Angel (X-Men: The Last Stand)
Angel (X-Men: The Last Stand)
In the months before X-Men: The Last Stand, Angel was advertised as one of its most important characters in the movie, but that wound up being very far from the truth. Here’s what moviegoers saw him do during the main story: escape being cured by his father, make his way to Professor X’s mansion, and save his father during the Alcatraz battle. That’s it. Fortunately, it looks like X-Men: Apocalypse will attempt to make this up with their younger Angel, hopefully letting us forget about his less-than-stellar previous adaptation.
Toad
Toad
Admittedly, Ray Park’s stunts as Toad were impressive to watch, but the character bore little resemblance to the Toad from the comics. Not only did his personality completely different, but he barely got to speak during the entire film. Like nearly all of Magneto’s henchmen, he was only added as a physical obstacle for the team to deal with, and nothing more.

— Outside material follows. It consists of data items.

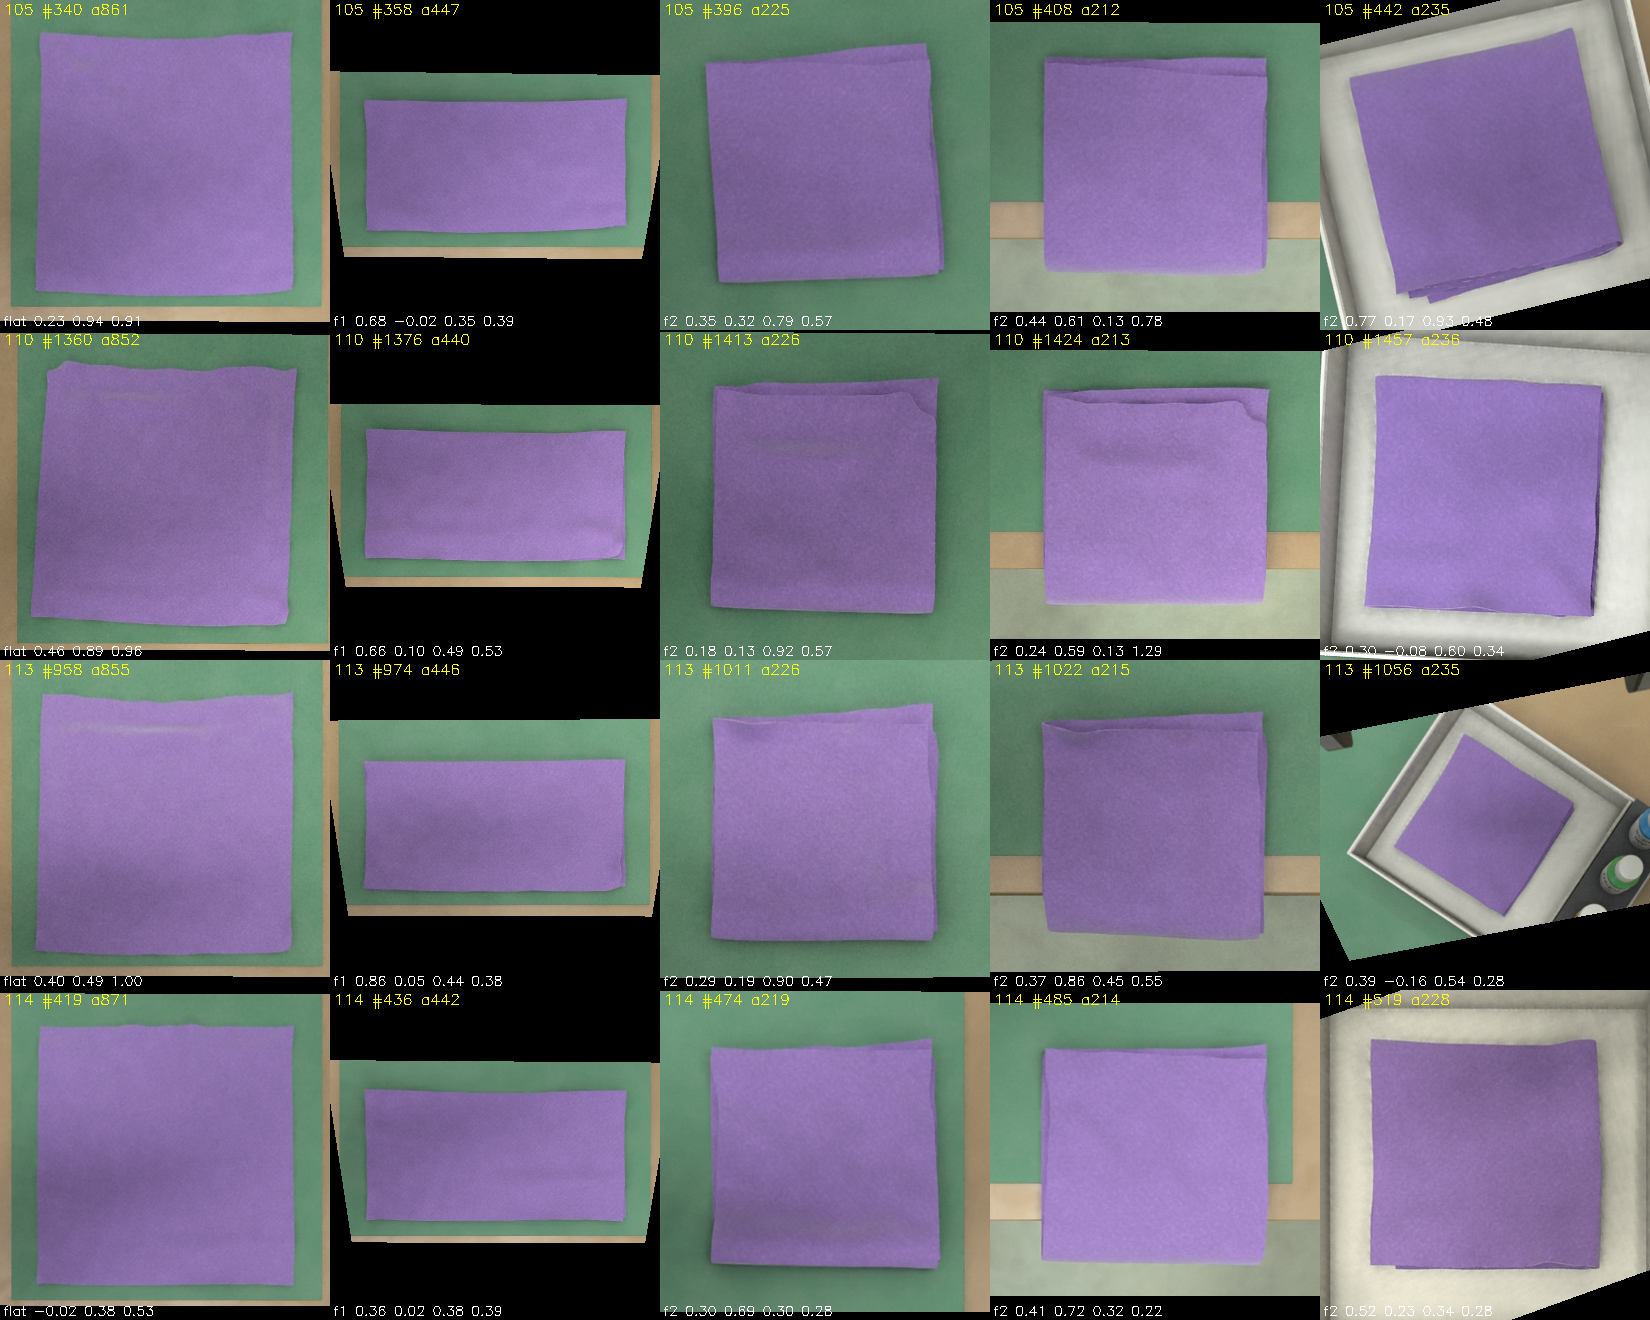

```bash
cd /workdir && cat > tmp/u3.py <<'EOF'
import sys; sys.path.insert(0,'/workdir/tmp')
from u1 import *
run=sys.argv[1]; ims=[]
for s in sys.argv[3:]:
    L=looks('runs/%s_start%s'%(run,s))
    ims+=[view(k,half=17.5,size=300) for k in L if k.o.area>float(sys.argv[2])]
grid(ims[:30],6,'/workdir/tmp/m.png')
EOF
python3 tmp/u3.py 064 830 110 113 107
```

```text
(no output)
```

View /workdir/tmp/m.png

If that wasn’t bad enough, the younger Toad in X-Men: Days of Future Past had even less to do appearing in only one scene.
Colossus
Colossus
Daniel Cudmore’s Colossus appeared in three films in the X-Men series, and he’s said approximately four lines of dialogue total. In the comics, this is someone who’s been a valued member of the X-Men for four decades and one of Marvel’s more fascinating mutants, but in the movies, he’s just the tall, metal guy that punches things and doesn’t get character development. Ideally Deadpool will put him to better use next year, featuring a motion capture performance from Canadian actor Andre Tricoteux.
Pyro
Pyro
Pyro in the comics is an Australian criminal who joins Mystique’s Brotherhood of Evil Mutants. The movies turned him into an American who becomes disillusioned with Professor Xavier’s vision of peace and joins Magneto’s Brotherhood. His personal journey, not to mention his personality, was nowhere near as cool as the comic book version, and while the contrast between him and Iceman was interesting in X2: X-Men United, unfortunately the payoff wasn’t that great in X-Men: The Last Stand.
Havok
Havok
Forget that Havok’s connection with Cyclops in these movies remains untold (for now). Once again, here’s a character that’s only useful for his power. Aside from being in prison and joining the military, we don’t know anything about him! There’s been no character exploration at all thus far, and you could have taken him out of X-Men: Days of Future Past, and have the story unfold the exact same way. Will X-Men: Apocalypse give him more to do? Given what we’ve seen so far, I have my doubts.
Bishop
Bishop
This one is especially disappointing. In the X-Men comics, Bishop has primarily been portrayed as a time traveler who comes to the present to prevent an apocalyptic future – similar to the role that Cable plays. Granted, he did get to travel back in time in X-Men: Days of Future Past, but like most of the other mutants in the future period, he was just manpower used to slow down the Sentinels. Visually, he was great to watch, but character-wise, he was wasted. Hopefully the future of the franchise will find some way to give actor Omar Sy something better to do in a future installment.
Kitty Pryde
Kitty Pryde
Even ignoring her first two cameos in the series, Kitty has never lived up to her potential in the X-Men films. Yes, she did take down Juggernaut in X-Men: The Last Stand, but her potential romance with Iceman felt awkward and forced. Her phasing powers were better utilized in X-Men: Days of Future Past, but it didn’t help that unlike in the comic books, Wolverine traveled back to the ‘70s rather than her, taking away her opportunity to shine (and randomly giving her an ability we’ve never actually seen her have before).